BANKRUPTCY – Application for annulment of bankruptcy.

Bankruptcy Act1966, ss.5, 55, 153B, 303
Federal Magistrate Court Rules, Part 45
Motor Vehicle Insurance Act, s.552
Motor Vehicle Insurance Regulations (1968), Regs. 13(2)(a), 17

Clyne v Deputy Commissioner of Taxation (1984) 154 CLR 589
Ozer v Australian Liquor Marketers Pty Ltd v Pascoe (Unreported) FCA 5 October 1999
Delph Sing v Wood (1918) 25 CLR 497
March v Tregurza (1963) 109 CLR 1
McDonald v Official Trustee [1999] FLC 1303
Layton v Westpac Banking Corporation (2000) 181 ALR 603
Re Mottee; ex parte Mottee v The Official Receiver (1977) 29 FLR 406
Re Heenan; ex parte Cousins v Official Receiver (1992) 39 FLR
Re Moncanda; ex parte Moncanda v Official Receiver (1986) 11 LRR
Sandel v Porter (1966) 115 CLR
Trevaskis v Deputy Commissioner of Taxation (1993) ATC 5037
Ex parte Lakatos v Deputy Commissioner of Taxation (1996) 33 ATC 145
Southern Cross Interiors Pty Ltd v Deputy Commissioner of Taxation (2001) 20 ACLR 1513; 39 ACSR 305

Applicant: SUNCORP METWAY INSURANCE LIMITED
Respondent: MARK PICCONE
File No: BRG273 of 2003
Delivered on: 8 February 2005
Delivered at: Brisbane
Hearing date: 16 December 2003
Judgment of: Rimmer FM

REPRESENTATION

Counsel for the Applicant: Mr Bickford
Solicitors for the Applicant: Walsh Halligan Douglas
Counsel for the Respondent: Mr McQuade
Solicitors for the Respondent: McInnes Wilson

ORDERS

  1. That the application be dismissed.

  2. That the parties have liberty to apply in relation to costs within 14 days.

AND THE COURT NOTES

  1. That the matter was suitable for an advocate pursuant to Rule 21.15

FEDERAL MAGISTRATES
COURT OF AUSTRALIA AT
BRISBANE

BRG273 of 2003

SUNCORP METWAY INSURANCE LIMITED

Applicant

And

MARK PICCONE

Respondent

REASONS FOR JUDGMENT

Proceedings

  1. The Applicant, Suncorp Metway Insurance Limited, seeks an order pursuant to section 153B(1) of the Bankruptcy Act annulling the bankruptcy of the Respondent, Mark Piccone. The Applicant is a person aggrieved within the meaning of section 303 of the Act. The Applicant seeks his annulment on the grounds that the debtor’s petition presented by Mr Piccone on 16 October 2002 ought not to have been presented.
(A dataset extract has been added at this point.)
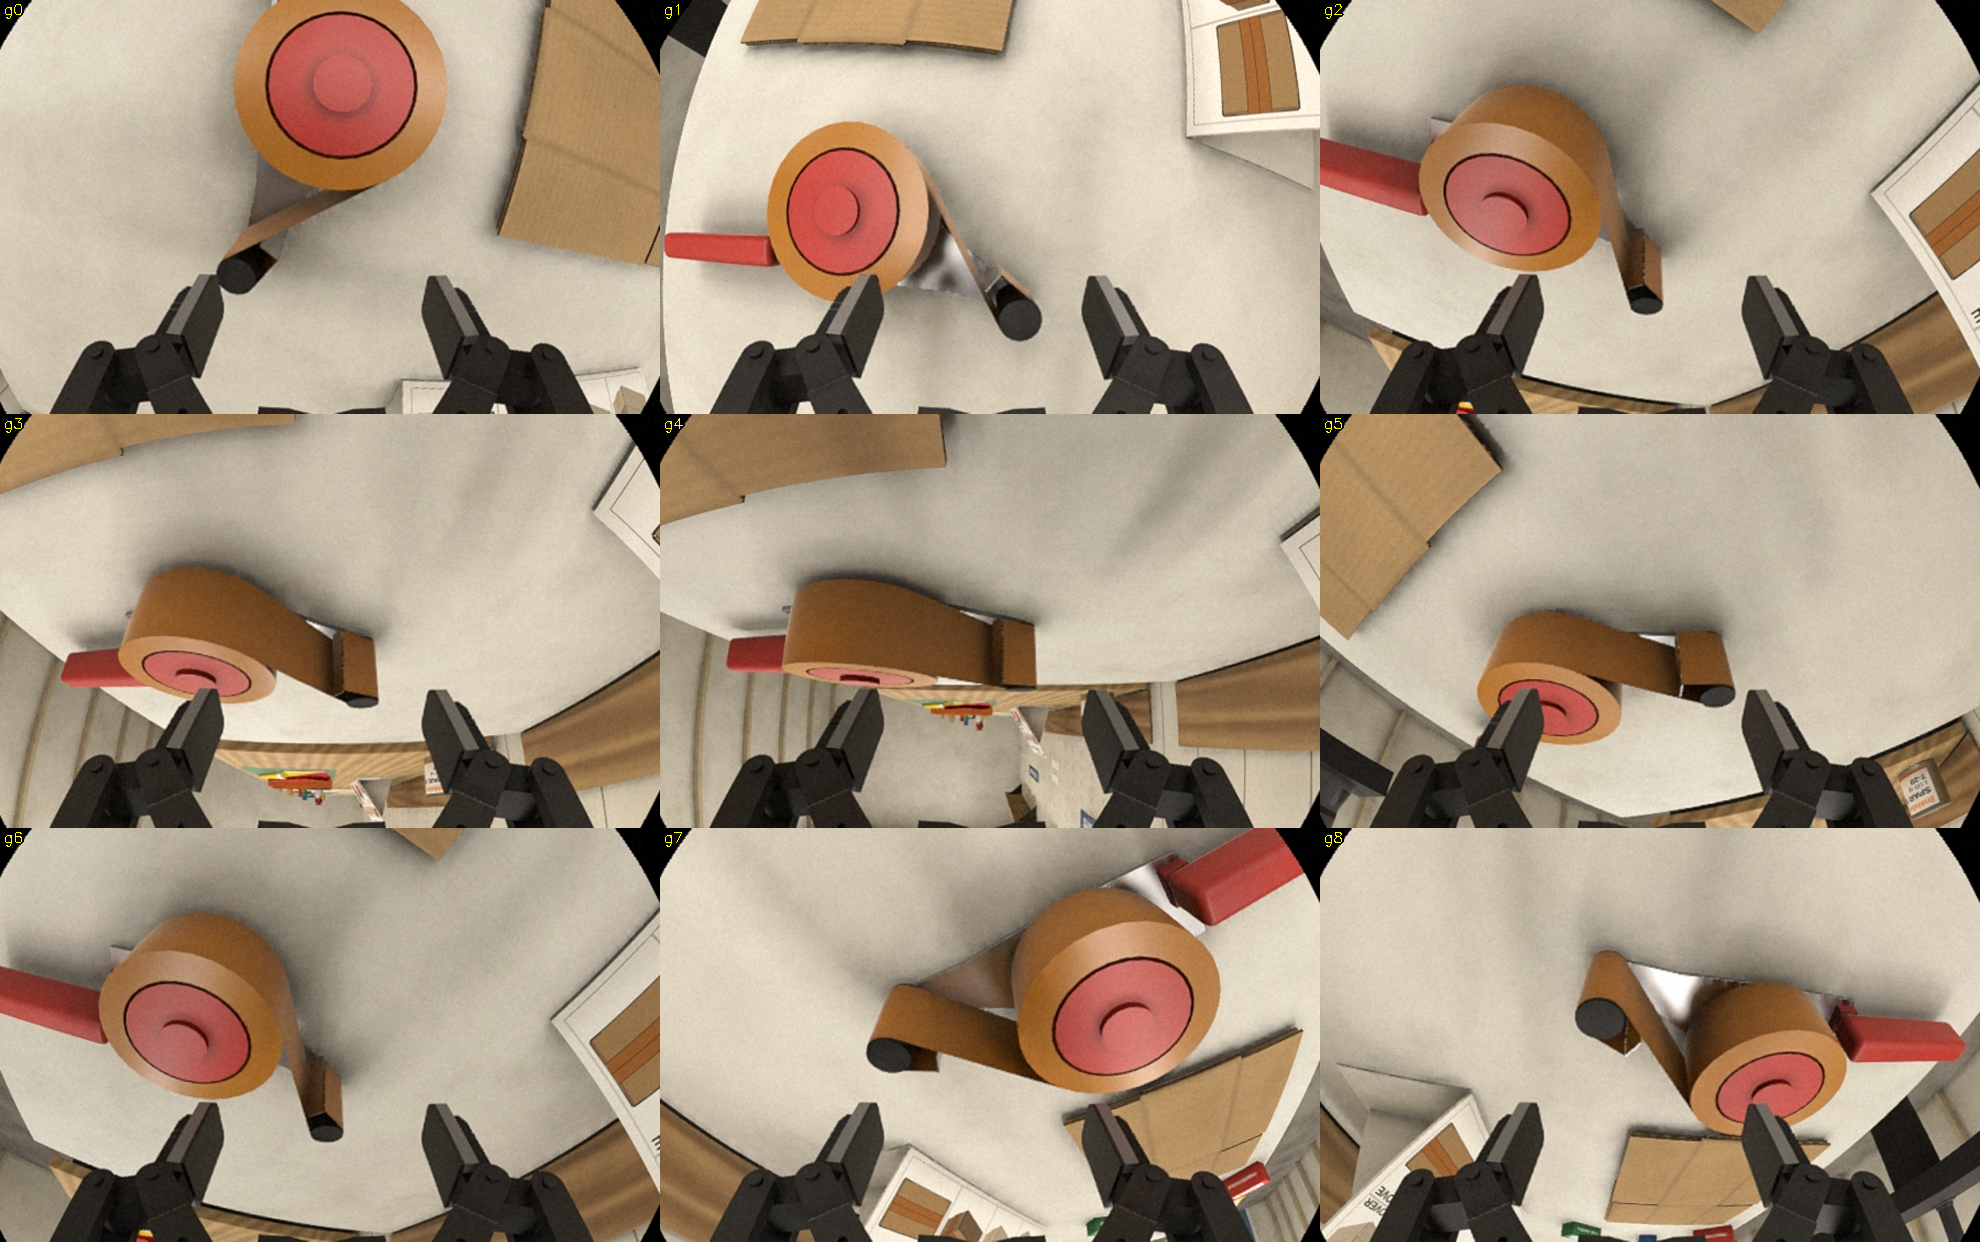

  2. The Respondent opposes the application.

  3. The Official Trustee in Bankruptcy is the trustee of the Respondent’s bankrupt estate. The requirements of Part 45 of the Federal Magistrates Court Rules have been complied with and the annulment application has been served on the Official Trustee. The affidavit of Paul Frederick Peterson filed 5 December 2003 established that six creditors (including the Applicant) were listed in the debtor’s petition of October 2002 and that all other five creditors have been given the required notice in Form 155 and was served at least 14 days before the hearing date fixed for the application.

The issues

  1. The issues for determination are:

    a)Whether the presentation of the debtor’s petition by the Respondent is an abuse of process;

    b)Whether the Respondent was insolvent at the time he presented the debtor’s petition;

    c)Whether the Respondent reasonably believed himself to be insolvent at the time of presentation of the petition; and

    d)Whether, in the facts established, the Court should exercise it’s discretion to annul the bankruptcy.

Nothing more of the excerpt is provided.